Contact with peers works
When a person is found to be in pain that for whatever reason will not go away, they are often told to 'just learn to live with it'. However, no doctor has a prescription for that.
In general, it is difficult for doctors, due to the limited time available to them, to guide patients extensively in this. Many people do not want to go to a social worker or other (psychosocial) counsellor, because unfortunately there is still often a prejudice against them.
However, it has been shown that it is very sensible in such a situation to do contact contact a patient organisation. There you will find people with the same complaints. You can talk to these 'Experts by experience' experience how others have learned to cope with their condition.
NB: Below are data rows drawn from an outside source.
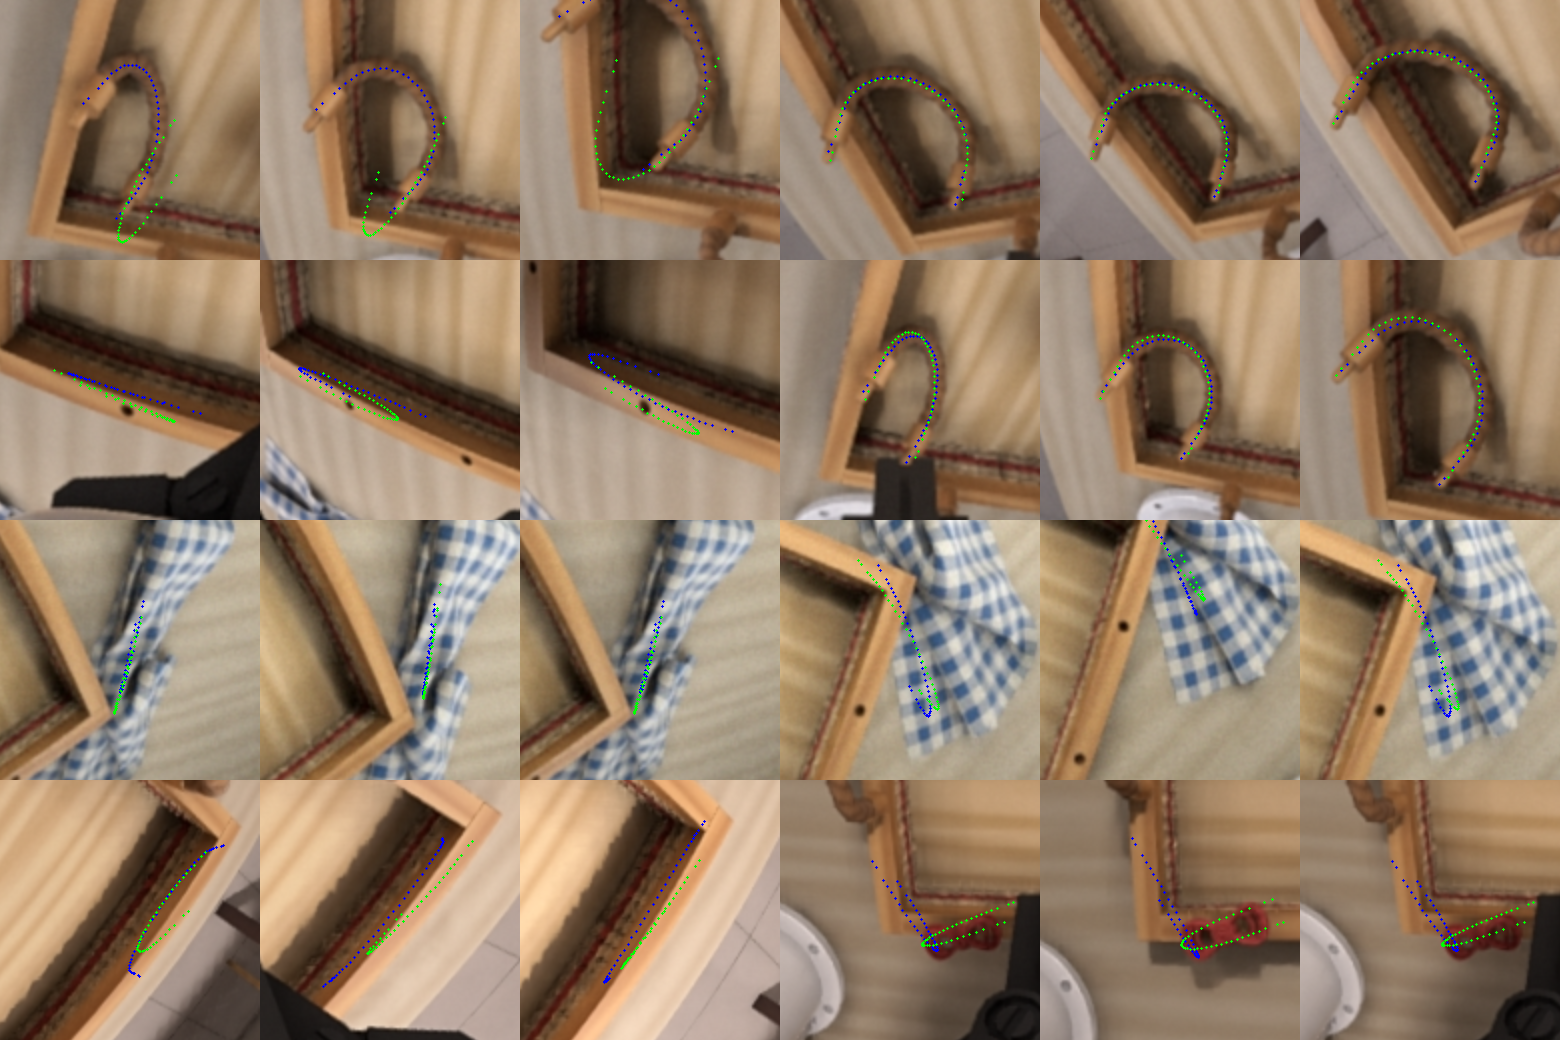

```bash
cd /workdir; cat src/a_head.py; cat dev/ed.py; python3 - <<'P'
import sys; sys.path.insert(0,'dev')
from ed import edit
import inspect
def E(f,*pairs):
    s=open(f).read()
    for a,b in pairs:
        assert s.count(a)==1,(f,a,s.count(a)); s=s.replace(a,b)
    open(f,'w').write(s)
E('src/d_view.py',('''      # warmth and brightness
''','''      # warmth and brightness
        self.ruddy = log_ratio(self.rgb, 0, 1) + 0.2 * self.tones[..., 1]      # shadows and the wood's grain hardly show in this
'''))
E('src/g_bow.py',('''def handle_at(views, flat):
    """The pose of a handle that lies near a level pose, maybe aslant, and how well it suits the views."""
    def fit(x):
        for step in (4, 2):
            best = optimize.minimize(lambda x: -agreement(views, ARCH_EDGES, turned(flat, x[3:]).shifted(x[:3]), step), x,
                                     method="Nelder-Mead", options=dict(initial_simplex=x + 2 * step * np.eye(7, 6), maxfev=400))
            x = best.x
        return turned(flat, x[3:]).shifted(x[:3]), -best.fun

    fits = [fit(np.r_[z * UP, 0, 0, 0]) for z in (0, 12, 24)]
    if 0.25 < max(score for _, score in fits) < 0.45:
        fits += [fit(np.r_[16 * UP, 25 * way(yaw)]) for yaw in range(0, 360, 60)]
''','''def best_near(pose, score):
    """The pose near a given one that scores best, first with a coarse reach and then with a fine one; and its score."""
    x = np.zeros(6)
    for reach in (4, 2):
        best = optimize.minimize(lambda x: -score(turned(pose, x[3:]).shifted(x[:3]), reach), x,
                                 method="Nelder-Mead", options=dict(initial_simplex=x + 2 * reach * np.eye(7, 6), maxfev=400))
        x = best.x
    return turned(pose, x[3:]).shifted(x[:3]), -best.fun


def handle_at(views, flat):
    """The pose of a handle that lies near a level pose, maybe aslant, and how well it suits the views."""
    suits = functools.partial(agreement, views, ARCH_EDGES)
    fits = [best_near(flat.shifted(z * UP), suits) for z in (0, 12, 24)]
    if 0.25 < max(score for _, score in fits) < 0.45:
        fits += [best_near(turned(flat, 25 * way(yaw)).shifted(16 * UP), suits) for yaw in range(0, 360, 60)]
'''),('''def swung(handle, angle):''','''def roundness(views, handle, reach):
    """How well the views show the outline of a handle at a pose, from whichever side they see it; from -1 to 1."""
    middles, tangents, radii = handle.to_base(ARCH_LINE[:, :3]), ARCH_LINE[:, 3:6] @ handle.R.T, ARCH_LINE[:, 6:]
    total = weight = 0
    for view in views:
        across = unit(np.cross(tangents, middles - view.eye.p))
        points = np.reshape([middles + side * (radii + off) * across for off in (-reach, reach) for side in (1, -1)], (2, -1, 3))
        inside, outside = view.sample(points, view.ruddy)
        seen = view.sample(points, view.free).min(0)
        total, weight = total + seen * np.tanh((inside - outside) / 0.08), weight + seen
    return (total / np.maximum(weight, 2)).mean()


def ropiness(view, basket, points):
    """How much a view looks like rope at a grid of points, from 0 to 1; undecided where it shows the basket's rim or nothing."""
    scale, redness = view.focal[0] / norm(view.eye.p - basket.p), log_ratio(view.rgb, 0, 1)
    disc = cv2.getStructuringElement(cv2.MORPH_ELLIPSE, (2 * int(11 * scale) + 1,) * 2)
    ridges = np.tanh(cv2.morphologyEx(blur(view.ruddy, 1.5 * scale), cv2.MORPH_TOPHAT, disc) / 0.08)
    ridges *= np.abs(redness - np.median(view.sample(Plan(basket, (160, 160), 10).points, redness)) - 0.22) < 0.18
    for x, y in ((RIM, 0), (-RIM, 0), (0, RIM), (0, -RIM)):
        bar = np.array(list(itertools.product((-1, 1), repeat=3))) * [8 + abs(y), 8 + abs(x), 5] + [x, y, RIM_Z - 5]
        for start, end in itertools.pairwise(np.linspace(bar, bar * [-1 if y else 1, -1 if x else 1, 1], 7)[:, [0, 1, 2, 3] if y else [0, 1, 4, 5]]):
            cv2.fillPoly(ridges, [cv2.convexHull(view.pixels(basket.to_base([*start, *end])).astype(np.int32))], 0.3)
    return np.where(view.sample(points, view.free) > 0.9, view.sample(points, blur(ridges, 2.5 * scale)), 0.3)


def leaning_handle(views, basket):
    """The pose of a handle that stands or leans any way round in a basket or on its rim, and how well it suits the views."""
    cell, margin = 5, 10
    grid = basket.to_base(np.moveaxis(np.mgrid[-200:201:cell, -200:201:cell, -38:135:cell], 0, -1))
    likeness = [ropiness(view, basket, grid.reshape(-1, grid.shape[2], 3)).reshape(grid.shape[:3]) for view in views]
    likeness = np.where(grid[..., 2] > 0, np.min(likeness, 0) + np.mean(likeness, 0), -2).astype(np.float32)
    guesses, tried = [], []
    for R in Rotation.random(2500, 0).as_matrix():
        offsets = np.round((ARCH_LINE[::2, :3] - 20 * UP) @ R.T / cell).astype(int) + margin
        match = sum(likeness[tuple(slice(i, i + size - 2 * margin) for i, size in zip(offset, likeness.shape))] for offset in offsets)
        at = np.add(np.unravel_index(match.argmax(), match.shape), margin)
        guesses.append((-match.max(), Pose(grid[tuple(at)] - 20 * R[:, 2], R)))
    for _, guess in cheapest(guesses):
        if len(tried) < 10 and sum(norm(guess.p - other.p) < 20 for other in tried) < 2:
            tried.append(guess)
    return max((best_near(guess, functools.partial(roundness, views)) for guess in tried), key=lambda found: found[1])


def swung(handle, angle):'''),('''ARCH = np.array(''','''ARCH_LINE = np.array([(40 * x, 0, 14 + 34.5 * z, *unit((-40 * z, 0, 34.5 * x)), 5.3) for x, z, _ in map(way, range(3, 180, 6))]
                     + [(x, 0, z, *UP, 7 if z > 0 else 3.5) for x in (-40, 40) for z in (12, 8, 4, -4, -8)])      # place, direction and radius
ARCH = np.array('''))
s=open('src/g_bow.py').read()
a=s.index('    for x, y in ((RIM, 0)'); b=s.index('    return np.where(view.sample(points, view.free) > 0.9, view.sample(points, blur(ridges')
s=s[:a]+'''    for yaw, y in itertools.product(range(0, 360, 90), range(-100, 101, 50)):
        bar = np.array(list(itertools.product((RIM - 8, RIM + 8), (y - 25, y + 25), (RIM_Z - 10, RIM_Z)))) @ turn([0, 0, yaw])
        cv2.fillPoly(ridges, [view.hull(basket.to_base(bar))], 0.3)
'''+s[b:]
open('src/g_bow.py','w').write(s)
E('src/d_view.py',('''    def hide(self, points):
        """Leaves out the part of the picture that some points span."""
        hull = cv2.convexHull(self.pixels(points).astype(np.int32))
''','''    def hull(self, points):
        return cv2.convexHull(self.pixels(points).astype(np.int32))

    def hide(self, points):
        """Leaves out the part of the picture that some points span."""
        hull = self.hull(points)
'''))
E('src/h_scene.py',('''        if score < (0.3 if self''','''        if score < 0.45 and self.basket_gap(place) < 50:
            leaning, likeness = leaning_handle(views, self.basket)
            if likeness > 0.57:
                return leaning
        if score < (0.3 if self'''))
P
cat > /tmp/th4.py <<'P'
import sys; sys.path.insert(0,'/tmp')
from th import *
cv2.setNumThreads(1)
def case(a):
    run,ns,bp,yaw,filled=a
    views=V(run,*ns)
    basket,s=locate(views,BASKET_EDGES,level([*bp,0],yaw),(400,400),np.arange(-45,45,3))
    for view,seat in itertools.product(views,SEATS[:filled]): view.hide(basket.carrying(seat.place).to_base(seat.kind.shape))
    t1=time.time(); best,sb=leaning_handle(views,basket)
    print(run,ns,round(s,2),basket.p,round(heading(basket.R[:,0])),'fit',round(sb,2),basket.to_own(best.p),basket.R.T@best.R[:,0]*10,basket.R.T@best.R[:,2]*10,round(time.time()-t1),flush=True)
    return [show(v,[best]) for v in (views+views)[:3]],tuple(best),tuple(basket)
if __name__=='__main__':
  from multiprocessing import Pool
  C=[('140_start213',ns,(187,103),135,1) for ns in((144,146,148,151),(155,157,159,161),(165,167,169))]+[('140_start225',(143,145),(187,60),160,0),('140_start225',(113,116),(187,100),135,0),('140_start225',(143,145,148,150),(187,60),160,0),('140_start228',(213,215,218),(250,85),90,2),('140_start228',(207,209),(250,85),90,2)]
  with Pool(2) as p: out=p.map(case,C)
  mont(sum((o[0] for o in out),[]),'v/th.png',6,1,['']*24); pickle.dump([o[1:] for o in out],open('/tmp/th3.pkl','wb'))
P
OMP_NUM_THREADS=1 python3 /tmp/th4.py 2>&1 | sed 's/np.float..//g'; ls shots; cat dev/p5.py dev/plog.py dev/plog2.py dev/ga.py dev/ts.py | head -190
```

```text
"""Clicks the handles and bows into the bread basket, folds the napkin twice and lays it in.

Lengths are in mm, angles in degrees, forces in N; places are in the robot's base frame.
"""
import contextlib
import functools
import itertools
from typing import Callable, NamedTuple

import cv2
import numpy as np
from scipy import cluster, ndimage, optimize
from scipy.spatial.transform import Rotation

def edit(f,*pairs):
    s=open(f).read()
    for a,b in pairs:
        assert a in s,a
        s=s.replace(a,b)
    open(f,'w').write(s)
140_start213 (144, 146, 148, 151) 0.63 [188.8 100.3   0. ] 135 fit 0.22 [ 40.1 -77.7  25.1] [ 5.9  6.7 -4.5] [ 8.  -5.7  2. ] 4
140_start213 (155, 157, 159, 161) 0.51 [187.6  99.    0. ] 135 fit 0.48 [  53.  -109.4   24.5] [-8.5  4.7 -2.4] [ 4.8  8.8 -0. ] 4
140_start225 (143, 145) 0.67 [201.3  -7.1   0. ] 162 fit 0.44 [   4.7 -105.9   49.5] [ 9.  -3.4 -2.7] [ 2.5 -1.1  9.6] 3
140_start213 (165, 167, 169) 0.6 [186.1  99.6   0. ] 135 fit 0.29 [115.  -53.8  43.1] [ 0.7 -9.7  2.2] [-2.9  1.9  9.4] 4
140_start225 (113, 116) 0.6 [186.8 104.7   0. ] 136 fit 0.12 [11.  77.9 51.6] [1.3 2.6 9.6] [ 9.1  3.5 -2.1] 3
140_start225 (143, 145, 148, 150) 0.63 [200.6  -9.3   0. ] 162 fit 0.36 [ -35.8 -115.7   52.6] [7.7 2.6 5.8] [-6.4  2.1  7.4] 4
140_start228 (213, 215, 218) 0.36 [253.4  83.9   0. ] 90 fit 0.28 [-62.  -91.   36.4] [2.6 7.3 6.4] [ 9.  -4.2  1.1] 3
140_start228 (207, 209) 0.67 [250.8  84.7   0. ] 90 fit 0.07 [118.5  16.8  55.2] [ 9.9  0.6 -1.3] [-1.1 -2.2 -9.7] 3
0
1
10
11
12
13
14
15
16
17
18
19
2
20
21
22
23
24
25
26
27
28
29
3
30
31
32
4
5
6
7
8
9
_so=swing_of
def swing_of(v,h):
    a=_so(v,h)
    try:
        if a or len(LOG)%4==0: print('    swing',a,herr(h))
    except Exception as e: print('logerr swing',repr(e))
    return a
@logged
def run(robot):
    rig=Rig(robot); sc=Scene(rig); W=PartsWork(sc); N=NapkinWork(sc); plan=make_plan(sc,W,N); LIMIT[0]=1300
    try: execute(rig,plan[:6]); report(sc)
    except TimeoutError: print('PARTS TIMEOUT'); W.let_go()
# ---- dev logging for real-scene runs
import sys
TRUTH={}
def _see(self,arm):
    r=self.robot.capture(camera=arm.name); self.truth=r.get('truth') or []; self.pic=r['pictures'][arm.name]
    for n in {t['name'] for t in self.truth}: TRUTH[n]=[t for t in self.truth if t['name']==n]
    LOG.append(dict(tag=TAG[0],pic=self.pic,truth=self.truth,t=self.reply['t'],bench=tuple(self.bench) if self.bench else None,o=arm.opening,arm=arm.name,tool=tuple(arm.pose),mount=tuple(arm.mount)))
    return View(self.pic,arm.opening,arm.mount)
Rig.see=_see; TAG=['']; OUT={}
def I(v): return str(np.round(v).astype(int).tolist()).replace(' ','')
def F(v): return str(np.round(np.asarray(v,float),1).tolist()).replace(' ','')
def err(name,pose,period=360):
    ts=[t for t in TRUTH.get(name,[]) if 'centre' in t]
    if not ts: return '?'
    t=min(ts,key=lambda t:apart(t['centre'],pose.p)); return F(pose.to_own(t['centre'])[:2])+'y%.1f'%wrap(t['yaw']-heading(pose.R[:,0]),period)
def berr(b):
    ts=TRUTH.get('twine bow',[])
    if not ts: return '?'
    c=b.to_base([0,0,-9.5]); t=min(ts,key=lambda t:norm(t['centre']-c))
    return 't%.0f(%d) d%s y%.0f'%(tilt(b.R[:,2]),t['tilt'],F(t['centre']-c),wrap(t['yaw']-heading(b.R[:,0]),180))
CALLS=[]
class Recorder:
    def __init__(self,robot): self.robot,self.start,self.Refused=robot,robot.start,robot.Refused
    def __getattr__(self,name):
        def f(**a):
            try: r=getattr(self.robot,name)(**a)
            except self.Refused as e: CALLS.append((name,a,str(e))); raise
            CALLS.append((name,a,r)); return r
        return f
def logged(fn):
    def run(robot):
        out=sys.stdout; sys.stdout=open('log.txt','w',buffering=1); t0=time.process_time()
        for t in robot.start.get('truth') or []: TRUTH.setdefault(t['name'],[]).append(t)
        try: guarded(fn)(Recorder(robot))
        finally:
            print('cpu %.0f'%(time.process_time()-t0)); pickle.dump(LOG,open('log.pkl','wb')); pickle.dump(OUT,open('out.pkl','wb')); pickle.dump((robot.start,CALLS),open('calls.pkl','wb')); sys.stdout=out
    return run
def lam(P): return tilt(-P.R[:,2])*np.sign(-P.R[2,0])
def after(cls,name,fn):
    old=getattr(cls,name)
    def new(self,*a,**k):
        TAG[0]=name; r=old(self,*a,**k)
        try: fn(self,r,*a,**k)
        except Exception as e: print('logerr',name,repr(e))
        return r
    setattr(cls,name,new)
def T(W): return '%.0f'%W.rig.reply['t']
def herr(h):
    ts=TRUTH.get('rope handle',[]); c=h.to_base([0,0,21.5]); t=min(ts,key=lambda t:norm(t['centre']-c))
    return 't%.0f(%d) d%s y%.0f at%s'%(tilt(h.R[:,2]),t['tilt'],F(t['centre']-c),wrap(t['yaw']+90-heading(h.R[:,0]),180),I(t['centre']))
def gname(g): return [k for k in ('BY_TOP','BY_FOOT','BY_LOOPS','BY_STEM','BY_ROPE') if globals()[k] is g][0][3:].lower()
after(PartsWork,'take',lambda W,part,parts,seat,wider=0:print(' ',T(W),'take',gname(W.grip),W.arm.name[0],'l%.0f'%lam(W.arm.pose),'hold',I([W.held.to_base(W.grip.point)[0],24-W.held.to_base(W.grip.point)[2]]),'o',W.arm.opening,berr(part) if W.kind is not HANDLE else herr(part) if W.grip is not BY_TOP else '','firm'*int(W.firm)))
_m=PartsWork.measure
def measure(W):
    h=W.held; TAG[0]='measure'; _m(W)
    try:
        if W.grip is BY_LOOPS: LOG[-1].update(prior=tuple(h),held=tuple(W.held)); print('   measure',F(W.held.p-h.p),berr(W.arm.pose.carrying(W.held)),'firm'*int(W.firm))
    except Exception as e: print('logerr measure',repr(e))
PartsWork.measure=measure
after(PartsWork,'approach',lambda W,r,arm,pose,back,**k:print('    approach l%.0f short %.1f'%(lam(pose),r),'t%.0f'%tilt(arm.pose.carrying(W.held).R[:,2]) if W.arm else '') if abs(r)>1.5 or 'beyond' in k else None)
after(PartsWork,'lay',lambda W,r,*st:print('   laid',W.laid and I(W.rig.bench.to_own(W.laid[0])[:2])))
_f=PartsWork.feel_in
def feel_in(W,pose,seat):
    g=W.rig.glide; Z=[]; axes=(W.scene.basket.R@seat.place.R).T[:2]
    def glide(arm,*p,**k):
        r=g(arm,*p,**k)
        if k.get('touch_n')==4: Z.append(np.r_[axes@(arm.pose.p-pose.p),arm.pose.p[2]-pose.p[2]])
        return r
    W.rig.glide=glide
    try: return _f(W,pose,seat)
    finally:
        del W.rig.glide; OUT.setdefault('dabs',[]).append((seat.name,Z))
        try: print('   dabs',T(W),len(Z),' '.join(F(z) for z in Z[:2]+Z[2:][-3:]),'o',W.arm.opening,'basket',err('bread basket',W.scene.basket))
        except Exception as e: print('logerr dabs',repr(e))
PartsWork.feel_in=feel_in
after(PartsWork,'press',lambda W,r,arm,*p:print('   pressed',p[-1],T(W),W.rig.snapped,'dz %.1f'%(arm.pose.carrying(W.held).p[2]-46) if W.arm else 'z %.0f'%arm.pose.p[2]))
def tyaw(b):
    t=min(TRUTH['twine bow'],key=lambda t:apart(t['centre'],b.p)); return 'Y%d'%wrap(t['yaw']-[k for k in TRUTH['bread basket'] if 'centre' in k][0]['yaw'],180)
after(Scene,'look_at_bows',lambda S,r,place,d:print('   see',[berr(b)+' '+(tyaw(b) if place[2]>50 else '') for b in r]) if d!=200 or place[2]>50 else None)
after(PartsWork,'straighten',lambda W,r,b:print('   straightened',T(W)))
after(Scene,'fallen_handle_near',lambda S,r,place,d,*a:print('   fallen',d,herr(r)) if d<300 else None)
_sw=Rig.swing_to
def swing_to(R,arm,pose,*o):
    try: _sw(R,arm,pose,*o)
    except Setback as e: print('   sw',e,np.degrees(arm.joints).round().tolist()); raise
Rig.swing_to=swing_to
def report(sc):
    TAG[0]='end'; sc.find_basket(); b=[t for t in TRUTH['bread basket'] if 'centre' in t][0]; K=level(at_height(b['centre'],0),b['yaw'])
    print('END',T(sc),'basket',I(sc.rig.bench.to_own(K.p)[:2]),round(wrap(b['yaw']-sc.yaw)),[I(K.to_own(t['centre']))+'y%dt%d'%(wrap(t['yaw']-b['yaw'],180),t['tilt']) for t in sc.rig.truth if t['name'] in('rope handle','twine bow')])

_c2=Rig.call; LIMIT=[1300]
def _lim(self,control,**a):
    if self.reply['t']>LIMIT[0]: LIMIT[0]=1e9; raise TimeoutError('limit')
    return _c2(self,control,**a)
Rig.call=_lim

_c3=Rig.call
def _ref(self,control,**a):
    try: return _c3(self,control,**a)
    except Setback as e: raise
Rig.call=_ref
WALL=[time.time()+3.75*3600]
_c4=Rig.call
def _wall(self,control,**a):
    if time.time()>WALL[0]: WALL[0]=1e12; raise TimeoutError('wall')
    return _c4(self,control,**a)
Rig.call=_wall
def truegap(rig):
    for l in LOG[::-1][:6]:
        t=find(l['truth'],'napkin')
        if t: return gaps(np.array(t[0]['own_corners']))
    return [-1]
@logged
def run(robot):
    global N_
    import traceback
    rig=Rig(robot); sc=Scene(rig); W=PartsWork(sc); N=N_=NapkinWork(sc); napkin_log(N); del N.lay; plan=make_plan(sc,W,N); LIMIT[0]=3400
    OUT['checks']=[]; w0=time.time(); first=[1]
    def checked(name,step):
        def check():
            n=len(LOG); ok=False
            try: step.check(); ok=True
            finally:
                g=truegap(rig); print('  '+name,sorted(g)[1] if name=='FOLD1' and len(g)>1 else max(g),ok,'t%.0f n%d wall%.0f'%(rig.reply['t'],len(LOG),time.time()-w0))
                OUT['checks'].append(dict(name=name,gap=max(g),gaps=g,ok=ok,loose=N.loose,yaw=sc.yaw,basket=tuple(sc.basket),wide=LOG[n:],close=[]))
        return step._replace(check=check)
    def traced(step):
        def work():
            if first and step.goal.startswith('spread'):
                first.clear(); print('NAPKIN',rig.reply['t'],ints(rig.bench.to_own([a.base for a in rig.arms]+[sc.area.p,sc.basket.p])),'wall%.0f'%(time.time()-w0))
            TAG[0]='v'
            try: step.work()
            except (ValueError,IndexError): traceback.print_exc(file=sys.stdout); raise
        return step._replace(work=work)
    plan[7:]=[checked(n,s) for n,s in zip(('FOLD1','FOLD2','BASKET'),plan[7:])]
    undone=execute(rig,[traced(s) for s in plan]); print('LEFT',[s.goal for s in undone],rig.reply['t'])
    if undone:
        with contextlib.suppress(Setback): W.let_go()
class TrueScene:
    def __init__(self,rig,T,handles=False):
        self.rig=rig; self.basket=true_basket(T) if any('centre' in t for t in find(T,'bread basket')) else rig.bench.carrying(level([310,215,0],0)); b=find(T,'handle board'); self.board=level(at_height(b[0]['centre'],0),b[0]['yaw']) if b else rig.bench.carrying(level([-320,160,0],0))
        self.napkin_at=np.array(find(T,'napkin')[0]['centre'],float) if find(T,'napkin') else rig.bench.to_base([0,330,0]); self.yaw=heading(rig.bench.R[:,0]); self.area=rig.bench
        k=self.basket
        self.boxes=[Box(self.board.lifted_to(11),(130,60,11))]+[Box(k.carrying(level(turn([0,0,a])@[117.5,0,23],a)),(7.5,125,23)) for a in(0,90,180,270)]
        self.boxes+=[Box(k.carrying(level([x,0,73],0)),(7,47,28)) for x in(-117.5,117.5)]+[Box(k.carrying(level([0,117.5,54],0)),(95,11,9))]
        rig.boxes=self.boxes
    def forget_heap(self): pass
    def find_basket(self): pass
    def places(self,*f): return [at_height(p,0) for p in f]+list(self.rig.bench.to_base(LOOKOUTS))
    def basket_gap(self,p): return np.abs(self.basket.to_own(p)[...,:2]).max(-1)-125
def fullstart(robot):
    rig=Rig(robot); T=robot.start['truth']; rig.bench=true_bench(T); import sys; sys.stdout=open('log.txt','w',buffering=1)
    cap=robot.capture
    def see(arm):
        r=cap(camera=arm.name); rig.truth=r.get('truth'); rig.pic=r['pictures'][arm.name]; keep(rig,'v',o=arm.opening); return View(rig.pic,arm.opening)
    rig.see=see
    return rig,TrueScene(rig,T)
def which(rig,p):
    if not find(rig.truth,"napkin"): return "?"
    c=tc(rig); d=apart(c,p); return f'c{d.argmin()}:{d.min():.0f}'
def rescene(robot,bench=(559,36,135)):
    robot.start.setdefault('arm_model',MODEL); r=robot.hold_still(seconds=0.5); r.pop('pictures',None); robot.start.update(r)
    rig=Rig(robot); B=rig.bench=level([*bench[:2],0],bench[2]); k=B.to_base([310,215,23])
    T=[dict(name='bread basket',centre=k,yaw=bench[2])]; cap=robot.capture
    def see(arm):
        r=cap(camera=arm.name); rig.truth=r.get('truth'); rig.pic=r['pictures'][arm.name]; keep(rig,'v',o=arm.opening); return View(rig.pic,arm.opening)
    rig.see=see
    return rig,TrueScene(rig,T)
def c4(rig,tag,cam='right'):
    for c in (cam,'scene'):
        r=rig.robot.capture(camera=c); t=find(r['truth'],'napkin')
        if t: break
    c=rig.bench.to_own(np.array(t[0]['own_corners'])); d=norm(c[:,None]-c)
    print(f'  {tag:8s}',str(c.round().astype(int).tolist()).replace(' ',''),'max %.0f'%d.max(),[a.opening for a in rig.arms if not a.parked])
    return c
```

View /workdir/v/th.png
There you will also hear what solutions have been devised or found to better cope with the limitations.
Often people discover during the first conversation with peers that this is where they get real understanding.
The step to a patient organisation is very difficult, because by doing so, you are basically indicating that you 'have something wrong' and that you cannot cope with that problem on your own.
Still, the experience is that everyone wished they had been sooner in contact with us.
The core of our patient organisation is providing information to and engaging with people with chronic pain by people who themselves know what it is like to have chronic pain. There are different forms of peer contact
- telephone contact
- Contact meeting
- walk-in consultancy
- Social media
The function of this peer contact is to find:
- Recognition and acknowledgement
- Information
- Support and encouragement
- New contacts
The power of a contact meeting lies in the fact that, as a person with chronic pain, you can find help and support in coping with chronic pain for longer. That people understand you with half a word and common comments are therefore:
- I wish I had known this earlier
- I found myself in a warm bath
- Why didn't my doctor refer me here right away
Sharing and exchanging experiences are thus at the centre. We do not provide therapy and cannot help you get rid of pain. However, we can stand beside you and help with learning to manage your chronic pain.
Patient organisations have many informational materials available about your specific illness or disability.
A patient organisation can also do a lot for partners, children, family, friends, nurses, doctors and so on by providing information.
The Pain Hope Foundation organises regular meetings for fellow sufferers in various places in the Netherlands.
You can always contact us contact Whether or not you decide you want to know more or become a donor is up to you.
Pain Hope does not have a solution for pain, but our staff do understand the additional problems.